Data can feel sterile. The most effective ICPs are humanized. Give your personas a name, a face, and a story to create an emotional connection for your team.

Dan shared an example from a fitness tech company: "We had a guy called Adrian who had three kids and didn't have time to go to the gym. We also had a woman called Stacy who was very intimidated by the gym."

Crucially, Adrian and Stacy can represent two distinct personas for the same product. This highlights an important nuance: it’s common and strategic to have multiple personas. A single product often solves different problems for different people. Adrian’s pain point is a lack of time (a need for convenience), while Stacy’s is a lack of confidence (a need for guidance). By defining both, the company can tailor features and marketing messages to each, without losing focus.

This simple act of humanizing makes the customer real. Conversations transform. Instead of vague debates, the team asks, "Would Adrian be too busy for this feature?" or "I feel like Stacy would find this intimidating." It grounds your work in helping a person, not just serving a "user."
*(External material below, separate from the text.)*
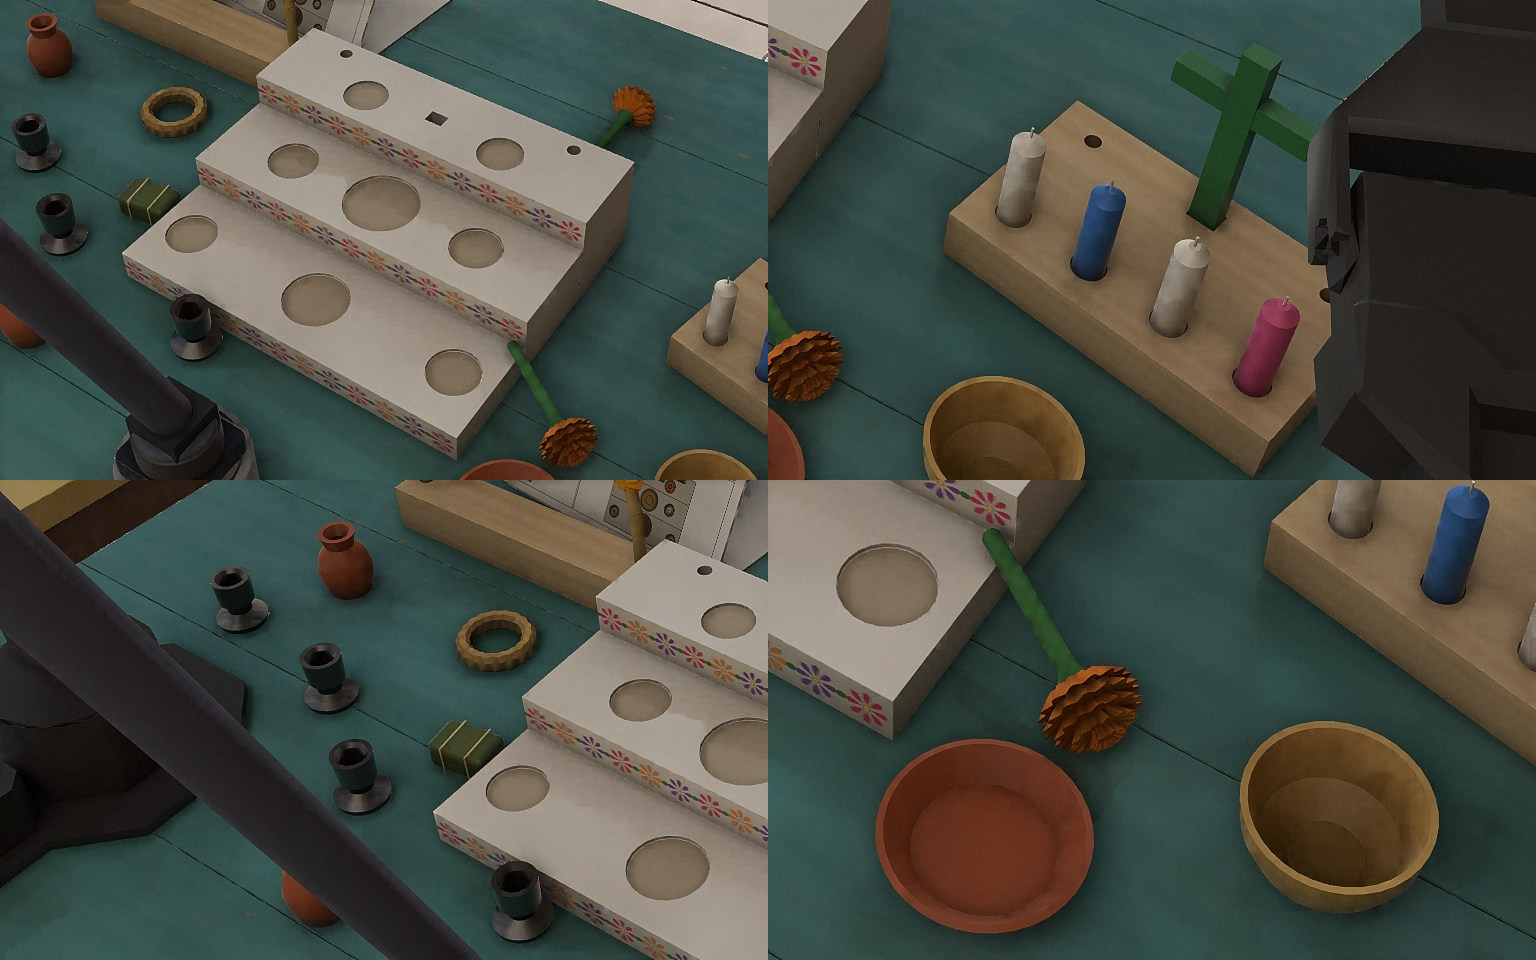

2. Make It a Living Document

Your ICP is not a "set it and forget it" exercise. Markets shift and customers evolve. Use your analytics to create a continuous feedback loop.

"It's always being refined," Dan emphasizes. "That analytics piece will inform your ICP. Your ICP will tweak slightly, which then tweaks your marketing because your conversion rate may be higher in a certain demographic."

The #1 Mistake you MUST Avoid


The single biggest pitfall companies face is creating an ICP that is too broad. "The more niche and the more specific you can go, the better the product will be," Dan warns.

He gives the classic flawed example of targeting "moms aged between 25 and 45." How can you speak to both a 25-year-old and a 45-year-old with the same message? They are in completely different life stages and demographics. A 25-year-old new mother has vastly different challenges and values than a 45-year-old mother of teenagers. Trying to appeal to both results in a generic message that resonates with no one.

True focus is about deciding who you are not for. By zeroing in on the customer you can serve best, you build a foundation for sustainable growth.

Summary


Defining your Ideal Customer Profile isn't just a strategic exercise; it's the foundation of your growth. It aligns your team, sharpens your product, and ensures you aren't just building something, but building something for someone.

But in an age increasingly dominated by AI and automation, this process takes on an even deeper meaning. As Dan notes, in this new landscape, "understanding human emotion becomes more prevalent than ever." Your ideal customer profile is not just a data set; it’s your primary tool for forging a genuine human connection. Use this clarity to turn your promising idea into an enduring, successful business that doesn’t just solve a problem, but truly resonates with the people it’s designed to serve.